Fry food isn’t all created equal. Most of us lump everything together and assume that it will perform identicaly in the aquarium. That’s simply not true. Food density is as important as, or even more important than, quantity. A few pinches of dry food contain a large percentage of solid nutrition. This means fewer flakes or pellets is necessary to feed the same number of fish without instant cloudiness. Conversely, live foods such as baby brine shrimp has minimal dry mass by weight. They’re primarily water, meaning more volume are required to achieve the same level of nutrition. Knowing this helps you accuratey estimate food consumption during every meal.

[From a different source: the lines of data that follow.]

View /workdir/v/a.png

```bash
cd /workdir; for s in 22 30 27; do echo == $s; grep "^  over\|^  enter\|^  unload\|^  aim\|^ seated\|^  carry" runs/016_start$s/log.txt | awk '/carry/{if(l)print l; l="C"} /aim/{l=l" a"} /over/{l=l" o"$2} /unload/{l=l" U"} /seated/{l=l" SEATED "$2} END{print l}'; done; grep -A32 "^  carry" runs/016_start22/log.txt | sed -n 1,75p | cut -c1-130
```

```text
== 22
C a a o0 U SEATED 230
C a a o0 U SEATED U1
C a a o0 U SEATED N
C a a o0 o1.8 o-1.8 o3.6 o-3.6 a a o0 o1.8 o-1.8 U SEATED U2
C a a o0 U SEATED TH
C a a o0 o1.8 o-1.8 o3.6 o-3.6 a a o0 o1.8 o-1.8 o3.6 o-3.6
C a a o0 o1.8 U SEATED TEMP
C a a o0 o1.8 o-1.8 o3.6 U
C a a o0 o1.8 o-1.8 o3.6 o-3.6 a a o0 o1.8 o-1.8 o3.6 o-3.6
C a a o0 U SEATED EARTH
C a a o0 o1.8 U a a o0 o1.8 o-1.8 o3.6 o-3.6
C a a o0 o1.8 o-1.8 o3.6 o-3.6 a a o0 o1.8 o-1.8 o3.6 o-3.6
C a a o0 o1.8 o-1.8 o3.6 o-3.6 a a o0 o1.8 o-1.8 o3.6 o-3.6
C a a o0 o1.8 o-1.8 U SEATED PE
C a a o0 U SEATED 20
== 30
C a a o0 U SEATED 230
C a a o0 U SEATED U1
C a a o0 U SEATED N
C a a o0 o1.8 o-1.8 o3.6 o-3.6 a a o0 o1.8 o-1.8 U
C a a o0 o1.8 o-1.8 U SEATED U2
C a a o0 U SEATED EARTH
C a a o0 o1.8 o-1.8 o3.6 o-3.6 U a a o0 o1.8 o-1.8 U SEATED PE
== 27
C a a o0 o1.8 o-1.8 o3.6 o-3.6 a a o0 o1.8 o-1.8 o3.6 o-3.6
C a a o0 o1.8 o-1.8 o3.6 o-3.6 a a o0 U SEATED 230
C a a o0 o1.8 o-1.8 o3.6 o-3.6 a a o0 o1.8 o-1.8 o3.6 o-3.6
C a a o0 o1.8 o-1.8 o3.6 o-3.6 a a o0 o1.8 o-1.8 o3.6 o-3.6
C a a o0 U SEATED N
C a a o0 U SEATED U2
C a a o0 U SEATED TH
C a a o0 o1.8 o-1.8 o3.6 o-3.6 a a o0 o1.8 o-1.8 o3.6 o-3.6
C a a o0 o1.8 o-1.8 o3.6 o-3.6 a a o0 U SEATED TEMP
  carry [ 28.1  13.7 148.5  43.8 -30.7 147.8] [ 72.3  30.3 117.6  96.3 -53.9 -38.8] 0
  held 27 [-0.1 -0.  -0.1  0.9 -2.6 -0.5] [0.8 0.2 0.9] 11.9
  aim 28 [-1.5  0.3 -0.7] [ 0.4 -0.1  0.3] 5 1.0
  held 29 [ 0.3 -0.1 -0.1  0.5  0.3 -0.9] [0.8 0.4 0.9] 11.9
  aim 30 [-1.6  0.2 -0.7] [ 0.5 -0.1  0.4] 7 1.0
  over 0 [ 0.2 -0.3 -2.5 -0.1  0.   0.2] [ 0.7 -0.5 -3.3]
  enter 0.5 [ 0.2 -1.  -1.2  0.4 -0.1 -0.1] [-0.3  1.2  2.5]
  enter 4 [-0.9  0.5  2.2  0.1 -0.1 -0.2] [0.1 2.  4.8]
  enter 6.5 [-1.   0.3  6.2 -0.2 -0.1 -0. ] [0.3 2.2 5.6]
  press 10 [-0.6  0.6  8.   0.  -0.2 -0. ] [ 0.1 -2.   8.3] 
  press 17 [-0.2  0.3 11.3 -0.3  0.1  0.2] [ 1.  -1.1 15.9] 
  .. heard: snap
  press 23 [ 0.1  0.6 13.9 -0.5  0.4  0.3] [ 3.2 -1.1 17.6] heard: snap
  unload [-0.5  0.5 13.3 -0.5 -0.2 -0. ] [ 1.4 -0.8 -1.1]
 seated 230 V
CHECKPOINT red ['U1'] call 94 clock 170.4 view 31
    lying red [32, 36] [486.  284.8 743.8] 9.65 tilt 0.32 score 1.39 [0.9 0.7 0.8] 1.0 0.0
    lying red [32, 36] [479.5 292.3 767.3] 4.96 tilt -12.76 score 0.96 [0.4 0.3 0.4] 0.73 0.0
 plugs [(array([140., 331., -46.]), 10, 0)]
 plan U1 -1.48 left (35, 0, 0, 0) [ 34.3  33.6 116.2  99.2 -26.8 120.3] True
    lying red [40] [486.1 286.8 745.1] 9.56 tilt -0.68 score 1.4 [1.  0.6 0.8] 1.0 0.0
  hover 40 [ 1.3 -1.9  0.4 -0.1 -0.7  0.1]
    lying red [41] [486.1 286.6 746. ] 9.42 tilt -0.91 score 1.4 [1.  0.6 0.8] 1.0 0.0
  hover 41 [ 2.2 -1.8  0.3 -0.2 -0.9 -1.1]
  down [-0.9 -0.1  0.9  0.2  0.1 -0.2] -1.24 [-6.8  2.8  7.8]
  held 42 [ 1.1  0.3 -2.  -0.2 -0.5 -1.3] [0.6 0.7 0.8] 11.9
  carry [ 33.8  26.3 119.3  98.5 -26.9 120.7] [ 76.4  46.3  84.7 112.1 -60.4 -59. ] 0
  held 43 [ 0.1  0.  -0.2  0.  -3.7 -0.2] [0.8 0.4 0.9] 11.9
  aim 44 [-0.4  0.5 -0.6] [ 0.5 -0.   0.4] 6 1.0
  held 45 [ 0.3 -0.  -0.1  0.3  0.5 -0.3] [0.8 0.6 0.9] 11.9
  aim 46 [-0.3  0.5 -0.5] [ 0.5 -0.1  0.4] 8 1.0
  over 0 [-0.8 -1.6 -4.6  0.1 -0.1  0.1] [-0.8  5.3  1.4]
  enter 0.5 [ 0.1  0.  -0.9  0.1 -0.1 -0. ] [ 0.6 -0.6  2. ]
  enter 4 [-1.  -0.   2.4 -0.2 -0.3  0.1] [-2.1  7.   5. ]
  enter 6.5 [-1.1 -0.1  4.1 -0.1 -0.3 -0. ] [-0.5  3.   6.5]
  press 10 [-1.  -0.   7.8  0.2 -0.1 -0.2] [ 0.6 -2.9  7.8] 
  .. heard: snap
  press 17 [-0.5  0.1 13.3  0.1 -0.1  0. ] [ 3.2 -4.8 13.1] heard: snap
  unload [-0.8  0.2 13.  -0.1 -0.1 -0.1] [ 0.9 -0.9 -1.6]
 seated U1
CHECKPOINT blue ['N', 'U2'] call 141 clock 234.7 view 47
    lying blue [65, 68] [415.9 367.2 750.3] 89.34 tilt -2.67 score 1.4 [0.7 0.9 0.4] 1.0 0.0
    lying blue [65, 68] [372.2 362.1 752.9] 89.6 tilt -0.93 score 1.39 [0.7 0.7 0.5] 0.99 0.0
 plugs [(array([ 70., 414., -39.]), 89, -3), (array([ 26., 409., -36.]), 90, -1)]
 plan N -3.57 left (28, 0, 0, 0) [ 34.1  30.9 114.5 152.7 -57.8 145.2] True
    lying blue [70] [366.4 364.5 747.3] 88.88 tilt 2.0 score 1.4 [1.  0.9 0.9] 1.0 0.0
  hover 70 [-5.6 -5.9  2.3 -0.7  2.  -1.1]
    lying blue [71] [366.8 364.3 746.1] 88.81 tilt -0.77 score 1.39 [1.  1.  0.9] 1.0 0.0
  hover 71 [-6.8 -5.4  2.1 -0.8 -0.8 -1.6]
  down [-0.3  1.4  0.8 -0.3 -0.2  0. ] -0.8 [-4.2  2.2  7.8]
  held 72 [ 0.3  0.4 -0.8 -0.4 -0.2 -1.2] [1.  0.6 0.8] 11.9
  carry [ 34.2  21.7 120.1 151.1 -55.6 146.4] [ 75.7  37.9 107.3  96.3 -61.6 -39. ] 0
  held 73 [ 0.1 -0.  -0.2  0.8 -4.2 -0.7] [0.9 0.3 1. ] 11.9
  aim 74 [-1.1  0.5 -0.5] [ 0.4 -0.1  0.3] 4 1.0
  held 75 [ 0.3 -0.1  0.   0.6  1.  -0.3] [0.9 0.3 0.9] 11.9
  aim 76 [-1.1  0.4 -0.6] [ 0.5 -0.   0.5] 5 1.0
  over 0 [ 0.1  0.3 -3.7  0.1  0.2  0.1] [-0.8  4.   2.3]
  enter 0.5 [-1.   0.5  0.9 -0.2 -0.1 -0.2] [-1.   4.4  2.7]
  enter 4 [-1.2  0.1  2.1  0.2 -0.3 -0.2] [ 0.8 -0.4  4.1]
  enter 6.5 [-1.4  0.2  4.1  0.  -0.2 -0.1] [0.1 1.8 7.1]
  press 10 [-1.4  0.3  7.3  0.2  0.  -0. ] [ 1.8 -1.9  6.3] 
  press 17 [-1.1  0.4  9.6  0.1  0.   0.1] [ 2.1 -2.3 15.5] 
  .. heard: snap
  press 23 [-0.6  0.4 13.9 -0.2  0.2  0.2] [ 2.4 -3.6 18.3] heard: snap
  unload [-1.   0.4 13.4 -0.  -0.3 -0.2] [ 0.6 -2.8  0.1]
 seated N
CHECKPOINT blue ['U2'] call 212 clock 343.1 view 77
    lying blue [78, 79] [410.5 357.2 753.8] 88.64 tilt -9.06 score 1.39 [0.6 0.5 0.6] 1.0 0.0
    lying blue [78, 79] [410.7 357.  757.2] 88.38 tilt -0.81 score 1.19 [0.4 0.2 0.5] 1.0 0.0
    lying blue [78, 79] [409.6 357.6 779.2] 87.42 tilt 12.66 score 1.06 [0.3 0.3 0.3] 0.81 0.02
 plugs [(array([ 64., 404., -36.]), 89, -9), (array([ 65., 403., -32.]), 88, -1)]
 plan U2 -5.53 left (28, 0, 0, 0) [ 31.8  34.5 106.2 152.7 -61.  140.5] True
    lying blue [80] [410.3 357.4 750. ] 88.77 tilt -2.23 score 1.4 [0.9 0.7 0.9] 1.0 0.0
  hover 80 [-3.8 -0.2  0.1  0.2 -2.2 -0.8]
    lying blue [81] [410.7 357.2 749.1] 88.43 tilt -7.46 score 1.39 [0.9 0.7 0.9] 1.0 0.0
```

How to Feed Your Baby Fish Correctly
The first couple of weeks follow a rigid rule when it comes to age and appetite. Babies may need almost 20% of their body weight in food per day to meet their fast pace of growth. As they mature into juveniles, that number gradually declines until it reach around five percent once they are fully grown. The calculator helps break it down according to life stage, although you’ll want to watch your fish themselves to ensure the percentages seem reasonable. Are their bellies rounded immediately following a feeding? Is the water clear an hour later? If so, you’re probably getting it about right. Do you notice a haze in the tank or any substrate-dwelling dust collecting? Then you fed too much, even if the math say otherwise.
The second factor is filtration. How well can your set up handle waste without spiking ammonia? Biological stability + mechanical filtration (mature sponge filters) = slightly more wiggle room for feeding vs. Bio-only setups use an air stone and a bare bucket. The calculator takes your filtration type into account as it guesses fouling danger… I.e., lets you know when water quality will decline. Why is this important? Most hobbyists obsess over growth rate while neglecting the fact that ammonia toxicity kills fry at a quicker pace then starvation. If the water chemistry goes belly-up, there’s no rushing it.
Most fish graze throughout the day rather than eat a single big meal, so breaking up the day’s feed into multiple smaller ones is frequentely more appropriate. This also eases the load on your filter media. It also allows you to make adjustments during the day, such as if the fry don’t seem interested in eating or are acting sluggish. For example, some species are aggressive eaters, such as many cichlids; which will eat everything in sight. Other species, such as certain catfish fry, require live food that sinks slow enough for them to catch. Use the tool to choose a species profile that accounts for how they hunt, so the portion size reflects their hunting style.
Biological filters also need time to mature. This is especially true of new tanks. If you have a new tank, it’s best to start with less than what the calculator recommends. You should of done this until your water parameters are steady and you see that your fry are consistently full, rather than swimming around with bloated bellies. Then once the system settles down again, gradually increase food rations to promote quicker growth. Watching and waiting is the name of the game here.
Of course you want your fish growing, but you really want them livig too. So adjusting food rations to match the load the tank can support is how you create an environment for success (not just survival). And yes, it’s all about the bellies…and the water…watching both as closely as possible.